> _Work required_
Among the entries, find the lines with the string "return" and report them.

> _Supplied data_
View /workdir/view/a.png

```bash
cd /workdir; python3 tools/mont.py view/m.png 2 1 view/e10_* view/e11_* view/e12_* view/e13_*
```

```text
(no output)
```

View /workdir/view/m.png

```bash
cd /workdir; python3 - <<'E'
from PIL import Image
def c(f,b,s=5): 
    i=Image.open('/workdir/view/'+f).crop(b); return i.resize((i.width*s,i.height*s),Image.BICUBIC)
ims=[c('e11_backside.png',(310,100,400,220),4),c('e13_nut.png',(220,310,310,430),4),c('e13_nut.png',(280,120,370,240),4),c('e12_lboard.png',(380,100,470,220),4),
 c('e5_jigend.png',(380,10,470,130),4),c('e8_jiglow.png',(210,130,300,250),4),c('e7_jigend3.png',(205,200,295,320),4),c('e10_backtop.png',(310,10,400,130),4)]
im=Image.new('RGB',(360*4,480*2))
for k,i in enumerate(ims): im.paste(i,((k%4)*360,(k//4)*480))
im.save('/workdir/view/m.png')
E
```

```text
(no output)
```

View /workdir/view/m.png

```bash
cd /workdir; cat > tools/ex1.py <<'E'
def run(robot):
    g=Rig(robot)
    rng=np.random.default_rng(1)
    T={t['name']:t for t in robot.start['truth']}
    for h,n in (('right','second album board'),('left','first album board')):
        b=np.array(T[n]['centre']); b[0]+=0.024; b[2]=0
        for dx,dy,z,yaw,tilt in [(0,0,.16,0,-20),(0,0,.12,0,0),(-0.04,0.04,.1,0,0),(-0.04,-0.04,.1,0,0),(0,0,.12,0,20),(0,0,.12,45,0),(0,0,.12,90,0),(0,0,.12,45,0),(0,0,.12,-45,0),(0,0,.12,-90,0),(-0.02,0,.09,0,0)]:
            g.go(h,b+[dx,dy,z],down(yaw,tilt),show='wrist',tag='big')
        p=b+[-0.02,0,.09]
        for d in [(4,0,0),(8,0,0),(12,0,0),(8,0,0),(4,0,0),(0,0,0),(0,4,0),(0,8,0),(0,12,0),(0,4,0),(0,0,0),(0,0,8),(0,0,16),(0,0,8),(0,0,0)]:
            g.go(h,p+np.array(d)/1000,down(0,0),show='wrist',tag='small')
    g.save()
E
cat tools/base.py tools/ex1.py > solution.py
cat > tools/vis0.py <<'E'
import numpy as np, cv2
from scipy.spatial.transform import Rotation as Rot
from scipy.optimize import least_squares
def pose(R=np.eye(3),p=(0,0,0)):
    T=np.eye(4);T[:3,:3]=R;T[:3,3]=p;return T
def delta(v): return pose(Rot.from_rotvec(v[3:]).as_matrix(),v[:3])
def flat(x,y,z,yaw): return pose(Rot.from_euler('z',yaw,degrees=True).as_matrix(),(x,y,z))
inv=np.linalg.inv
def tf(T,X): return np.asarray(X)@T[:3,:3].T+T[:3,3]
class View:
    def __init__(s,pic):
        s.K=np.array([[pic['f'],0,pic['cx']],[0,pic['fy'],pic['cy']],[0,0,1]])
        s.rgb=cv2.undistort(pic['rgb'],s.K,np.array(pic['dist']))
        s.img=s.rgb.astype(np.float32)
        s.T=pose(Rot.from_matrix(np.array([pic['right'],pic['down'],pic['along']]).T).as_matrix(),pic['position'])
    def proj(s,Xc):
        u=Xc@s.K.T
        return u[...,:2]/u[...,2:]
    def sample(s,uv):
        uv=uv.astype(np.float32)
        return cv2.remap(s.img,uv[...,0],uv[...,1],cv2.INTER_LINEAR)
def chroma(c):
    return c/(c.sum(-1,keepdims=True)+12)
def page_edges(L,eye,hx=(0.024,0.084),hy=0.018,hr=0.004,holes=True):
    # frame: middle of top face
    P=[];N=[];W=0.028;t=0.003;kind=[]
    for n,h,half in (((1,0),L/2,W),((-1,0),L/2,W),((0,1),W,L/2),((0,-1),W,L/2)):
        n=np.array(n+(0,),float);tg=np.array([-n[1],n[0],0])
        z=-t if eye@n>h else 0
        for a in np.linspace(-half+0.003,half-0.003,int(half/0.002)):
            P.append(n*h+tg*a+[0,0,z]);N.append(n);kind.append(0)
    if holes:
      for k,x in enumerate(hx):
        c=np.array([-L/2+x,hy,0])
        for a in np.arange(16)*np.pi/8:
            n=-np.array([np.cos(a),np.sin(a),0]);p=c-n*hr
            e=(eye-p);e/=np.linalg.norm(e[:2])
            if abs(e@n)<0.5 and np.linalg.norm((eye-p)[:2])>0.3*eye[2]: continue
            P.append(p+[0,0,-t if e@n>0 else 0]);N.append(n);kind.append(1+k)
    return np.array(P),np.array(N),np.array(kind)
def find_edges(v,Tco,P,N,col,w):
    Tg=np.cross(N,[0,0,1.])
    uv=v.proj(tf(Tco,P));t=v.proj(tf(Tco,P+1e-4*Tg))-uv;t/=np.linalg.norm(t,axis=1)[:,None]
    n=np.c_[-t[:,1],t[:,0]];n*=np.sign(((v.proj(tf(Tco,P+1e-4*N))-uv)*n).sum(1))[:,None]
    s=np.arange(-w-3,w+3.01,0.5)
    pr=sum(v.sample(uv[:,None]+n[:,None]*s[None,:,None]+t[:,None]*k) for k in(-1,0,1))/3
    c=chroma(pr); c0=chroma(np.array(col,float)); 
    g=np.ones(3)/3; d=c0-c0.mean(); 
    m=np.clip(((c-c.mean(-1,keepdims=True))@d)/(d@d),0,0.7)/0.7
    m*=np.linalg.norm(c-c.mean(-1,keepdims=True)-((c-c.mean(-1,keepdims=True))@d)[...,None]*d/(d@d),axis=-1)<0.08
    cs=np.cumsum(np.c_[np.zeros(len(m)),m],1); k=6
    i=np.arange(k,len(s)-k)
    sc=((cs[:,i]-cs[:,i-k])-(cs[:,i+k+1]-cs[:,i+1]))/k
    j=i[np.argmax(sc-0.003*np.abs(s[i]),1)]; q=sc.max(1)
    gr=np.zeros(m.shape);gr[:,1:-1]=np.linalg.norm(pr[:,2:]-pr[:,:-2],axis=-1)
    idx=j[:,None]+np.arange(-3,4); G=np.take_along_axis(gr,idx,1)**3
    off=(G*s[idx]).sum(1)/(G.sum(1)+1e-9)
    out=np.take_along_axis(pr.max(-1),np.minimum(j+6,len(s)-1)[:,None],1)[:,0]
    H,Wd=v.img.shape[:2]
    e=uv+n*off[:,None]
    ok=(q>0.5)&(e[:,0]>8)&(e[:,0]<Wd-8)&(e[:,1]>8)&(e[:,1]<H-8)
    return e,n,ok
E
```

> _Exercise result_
    i=Image.open('/workdir/view/'+f).crop(b); return i.resize((i.width*s,i.height*s),Image.BICUBIC)
    T=np.eye(4);T[:3,:3]=R;T[:3,3]=p;return T
def delta(v): return pose(Rot.from_rotvec(v[3:]).as_matrix(),v[:3])
def flat(x,y,z,yaw): return pose(Rot.from_euler('z',yaw,degrees=True).as_matrix(),(x,y,z))
def tf(T,X): return np.asarray(X)@T[:3,:3].T+T[:3,3]
        return u[...,:2]/u[...,2:]
        return cv2.remap(s.img,uv[...,0],uv[...,1],cv2.INTER_LINEAR)
    return c/(c.sum(-1,keepdims=True)+12)
    return np.array(P),np.array(N),np.array(kind)
    return e,n,ok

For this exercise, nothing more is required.